Numerical Optimization in Bioinformatics

Florian Potra

UMBC

Abstract:

In the post-genomic era, proteomics has become one of the most important research topics of modern science, opening new doors and potentially influencing medical science for years to come. By separating, cataloging, and comparing proteins from normal and diseased cells and tissues we gain invaluable knowledge about the changes taking place in complex biological systems at the molecular level, which in turn leads to better diagnostics and therapeutics. Two dimensional gel (2D Gel) electrophoresis, used in conjunction with a protein identification method such as mass spectrometry (MS), could provide the front end for a high-throughput analysis tool capable of comparing protein expression between large collections of samples. However the lack of reliable automated techniques for gel alignment, forms an important bottleneck to the large scale comparative studies that are necessary for fulfilling the potential of proteomics. In the talk we show that modern optimization techniques may be able to remove this bottleneck. We present new algorithms for image alignment of two-dimensional polyacrylamide electrophoresis (2D-PAGE) gels. In contrast with previous approaches that considered only pairwise alignment, we consider algorithms for the alignment of a whole collection of gels.

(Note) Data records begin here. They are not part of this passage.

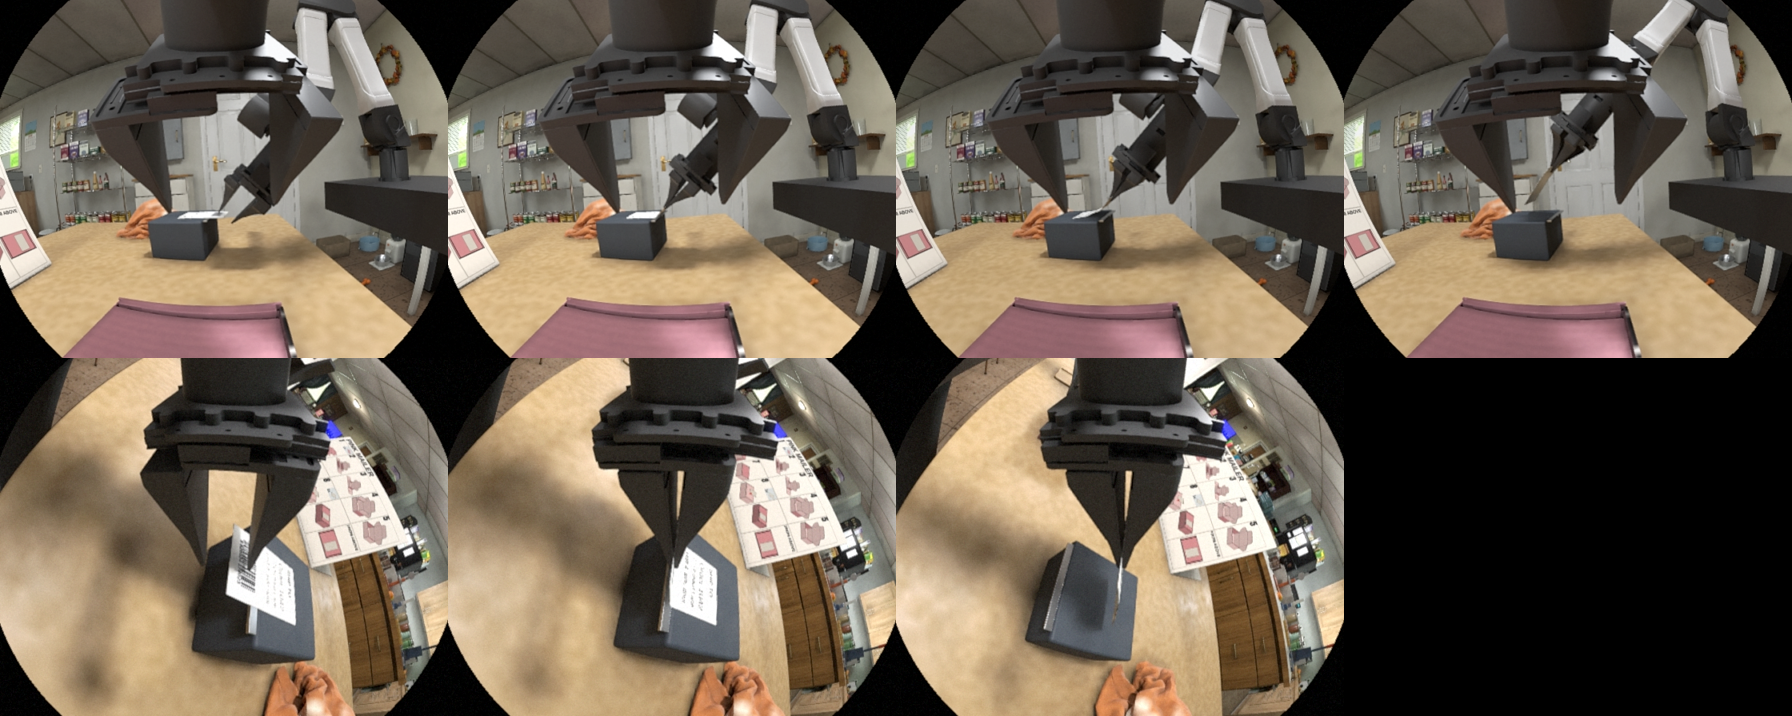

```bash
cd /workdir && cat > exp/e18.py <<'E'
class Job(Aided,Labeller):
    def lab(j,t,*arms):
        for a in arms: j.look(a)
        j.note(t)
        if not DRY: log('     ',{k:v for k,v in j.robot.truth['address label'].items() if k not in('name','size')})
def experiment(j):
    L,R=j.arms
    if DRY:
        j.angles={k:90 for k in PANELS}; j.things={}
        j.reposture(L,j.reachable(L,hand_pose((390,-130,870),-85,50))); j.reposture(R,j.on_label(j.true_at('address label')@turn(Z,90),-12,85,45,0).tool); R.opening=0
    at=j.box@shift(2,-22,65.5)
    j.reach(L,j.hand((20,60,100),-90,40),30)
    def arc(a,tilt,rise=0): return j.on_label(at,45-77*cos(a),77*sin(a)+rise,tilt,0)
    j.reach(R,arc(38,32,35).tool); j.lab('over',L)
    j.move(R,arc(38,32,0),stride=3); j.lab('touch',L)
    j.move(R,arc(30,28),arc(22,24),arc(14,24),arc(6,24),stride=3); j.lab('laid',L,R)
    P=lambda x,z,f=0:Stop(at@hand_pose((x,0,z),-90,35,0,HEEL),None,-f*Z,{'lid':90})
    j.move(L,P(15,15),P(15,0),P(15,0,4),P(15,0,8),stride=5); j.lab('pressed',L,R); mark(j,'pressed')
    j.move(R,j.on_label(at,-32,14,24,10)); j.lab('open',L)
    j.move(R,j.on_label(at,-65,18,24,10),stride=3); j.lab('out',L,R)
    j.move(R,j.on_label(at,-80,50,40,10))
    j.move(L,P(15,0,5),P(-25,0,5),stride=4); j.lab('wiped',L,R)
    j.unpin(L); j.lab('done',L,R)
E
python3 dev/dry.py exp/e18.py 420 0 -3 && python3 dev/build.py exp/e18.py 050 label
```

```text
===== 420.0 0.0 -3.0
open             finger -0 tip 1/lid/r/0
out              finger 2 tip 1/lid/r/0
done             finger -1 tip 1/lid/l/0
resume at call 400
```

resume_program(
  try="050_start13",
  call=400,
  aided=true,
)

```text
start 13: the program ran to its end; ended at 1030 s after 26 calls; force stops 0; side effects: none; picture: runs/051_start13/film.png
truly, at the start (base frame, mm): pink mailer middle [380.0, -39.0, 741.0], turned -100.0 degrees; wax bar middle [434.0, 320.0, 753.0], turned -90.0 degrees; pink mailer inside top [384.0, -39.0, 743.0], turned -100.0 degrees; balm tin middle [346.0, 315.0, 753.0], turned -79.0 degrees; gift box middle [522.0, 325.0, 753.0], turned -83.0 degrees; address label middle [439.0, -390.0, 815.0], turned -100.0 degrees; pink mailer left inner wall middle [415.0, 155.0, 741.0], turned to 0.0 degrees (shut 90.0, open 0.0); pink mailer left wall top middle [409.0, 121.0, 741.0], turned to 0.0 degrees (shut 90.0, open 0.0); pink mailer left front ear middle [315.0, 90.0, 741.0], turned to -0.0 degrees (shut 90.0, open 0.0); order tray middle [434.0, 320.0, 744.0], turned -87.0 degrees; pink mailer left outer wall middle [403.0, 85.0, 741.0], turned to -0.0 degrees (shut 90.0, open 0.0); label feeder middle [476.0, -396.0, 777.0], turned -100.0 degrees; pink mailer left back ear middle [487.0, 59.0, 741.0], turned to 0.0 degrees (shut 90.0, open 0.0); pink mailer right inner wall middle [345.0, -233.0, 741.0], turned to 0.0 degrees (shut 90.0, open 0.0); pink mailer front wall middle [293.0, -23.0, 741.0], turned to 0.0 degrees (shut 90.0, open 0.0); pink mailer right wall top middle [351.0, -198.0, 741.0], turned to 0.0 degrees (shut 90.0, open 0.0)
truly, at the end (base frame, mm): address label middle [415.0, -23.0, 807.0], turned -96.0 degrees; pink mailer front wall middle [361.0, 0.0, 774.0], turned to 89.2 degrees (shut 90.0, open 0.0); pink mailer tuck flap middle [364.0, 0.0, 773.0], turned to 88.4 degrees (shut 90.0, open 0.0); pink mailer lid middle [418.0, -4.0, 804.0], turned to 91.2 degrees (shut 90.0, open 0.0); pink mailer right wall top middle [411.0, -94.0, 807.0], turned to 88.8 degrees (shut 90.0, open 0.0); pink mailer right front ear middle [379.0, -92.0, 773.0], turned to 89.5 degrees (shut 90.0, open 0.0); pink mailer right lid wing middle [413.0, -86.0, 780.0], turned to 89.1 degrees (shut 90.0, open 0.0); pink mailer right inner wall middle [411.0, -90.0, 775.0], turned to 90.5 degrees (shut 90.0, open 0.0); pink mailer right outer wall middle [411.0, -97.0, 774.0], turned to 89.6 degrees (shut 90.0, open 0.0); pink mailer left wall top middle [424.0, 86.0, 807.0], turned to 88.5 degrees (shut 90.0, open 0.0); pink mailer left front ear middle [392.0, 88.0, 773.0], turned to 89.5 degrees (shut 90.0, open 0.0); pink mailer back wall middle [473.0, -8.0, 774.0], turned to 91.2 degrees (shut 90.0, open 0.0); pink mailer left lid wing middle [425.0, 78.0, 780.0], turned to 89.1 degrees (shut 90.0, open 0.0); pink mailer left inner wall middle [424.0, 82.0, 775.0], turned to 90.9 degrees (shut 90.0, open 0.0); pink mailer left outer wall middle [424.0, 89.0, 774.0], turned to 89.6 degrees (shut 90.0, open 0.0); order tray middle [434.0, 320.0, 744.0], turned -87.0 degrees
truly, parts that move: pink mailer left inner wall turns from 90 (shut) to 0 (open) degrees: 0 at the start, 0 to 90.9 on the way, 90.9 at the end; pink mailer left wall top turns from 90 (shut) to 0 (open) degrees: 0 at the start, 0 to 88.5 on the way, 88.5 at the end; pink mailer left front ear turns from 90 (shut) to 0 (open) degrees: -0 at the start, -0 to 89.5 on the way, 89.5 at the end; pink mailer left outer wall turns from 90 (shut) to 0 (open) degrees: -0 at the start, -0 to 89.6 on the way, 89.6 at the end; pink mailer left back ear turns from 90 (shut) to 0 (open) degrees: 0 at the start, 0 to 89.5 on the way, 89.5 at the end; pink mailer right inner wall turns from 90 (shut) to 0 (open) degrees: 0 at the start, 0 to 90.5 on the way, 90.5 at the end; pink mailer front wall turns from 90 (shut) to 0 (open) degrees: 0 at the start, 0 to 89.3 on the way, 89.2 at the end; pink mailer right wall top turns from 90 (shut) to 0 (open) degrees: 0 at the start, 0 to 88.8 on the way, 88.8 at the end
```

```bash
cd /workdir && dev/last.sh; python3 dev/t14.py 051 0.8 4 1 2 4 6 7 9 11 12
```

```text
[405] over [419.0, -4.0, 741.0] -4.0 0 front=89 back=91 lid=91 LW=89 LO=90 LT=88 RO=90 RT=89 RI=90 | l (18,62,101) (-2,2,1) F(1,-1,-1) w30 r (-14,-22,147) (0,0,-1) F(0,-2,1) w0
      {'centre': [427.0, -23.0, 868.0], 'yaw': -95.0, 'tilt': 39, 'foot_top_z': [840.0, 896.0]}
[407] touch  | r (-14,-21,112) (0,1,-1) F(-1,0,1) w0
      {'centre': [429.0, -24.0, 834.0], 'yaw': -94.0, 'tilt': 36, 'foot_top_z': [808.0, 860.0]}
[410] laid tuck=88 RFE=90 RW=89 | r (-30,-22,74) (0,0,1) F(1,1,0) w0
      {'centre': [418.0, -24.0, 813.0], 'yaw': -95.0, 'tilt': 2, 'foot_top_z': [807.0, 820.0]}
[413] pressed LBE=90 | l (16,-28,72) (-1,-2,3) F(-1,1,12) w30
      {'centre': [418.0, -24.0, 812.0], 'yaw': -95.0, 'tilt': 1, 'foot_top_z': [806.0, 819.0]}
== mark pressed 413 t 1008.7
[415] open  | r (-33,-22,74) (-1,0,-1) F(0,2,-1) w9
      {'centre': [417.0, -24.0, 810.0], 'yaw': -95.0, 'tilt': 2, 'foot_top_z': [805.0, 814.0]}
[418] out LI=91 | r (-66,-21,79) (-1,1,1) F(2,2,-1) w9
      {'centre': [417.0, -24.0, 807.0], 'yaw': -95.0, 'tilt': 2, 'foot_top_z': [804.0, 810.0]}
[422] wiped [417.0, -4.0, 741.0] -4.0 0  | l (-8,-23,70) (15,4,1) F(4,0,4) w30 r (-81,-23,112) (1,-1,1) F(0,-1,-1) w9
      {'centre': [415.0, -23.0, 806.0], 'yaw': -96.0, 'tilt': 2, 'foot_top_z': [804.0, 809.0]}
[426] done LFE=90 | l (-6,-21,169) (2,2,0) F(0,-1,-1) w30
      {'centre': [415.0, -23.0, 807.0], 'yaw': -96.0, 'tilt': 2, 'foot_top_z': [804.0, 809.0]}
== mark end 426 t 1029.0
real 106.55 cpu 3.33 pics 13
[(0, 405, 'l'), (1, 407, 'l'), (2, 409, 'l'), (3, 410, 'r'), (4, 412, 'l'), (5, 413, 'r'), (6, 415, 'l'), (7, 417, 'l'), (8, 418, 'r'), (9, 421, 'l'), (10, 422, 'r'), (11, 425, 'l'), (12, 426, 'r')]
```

A synthetic gel, containing some "ideal landmarks" is constructed together with a family of transformations, so that for each gel from the collection there is a unique transformation that maps that gel into the synthetic gel in such a way that the gel's landmarks are mapped into a very small neighborhoods of the corresponding ideal landmarks. Both the ideal landmarks and the family of transformations are obtained as the solution of a large-scale quadratic optimization problem which can be efficiently solved by interior-point methods.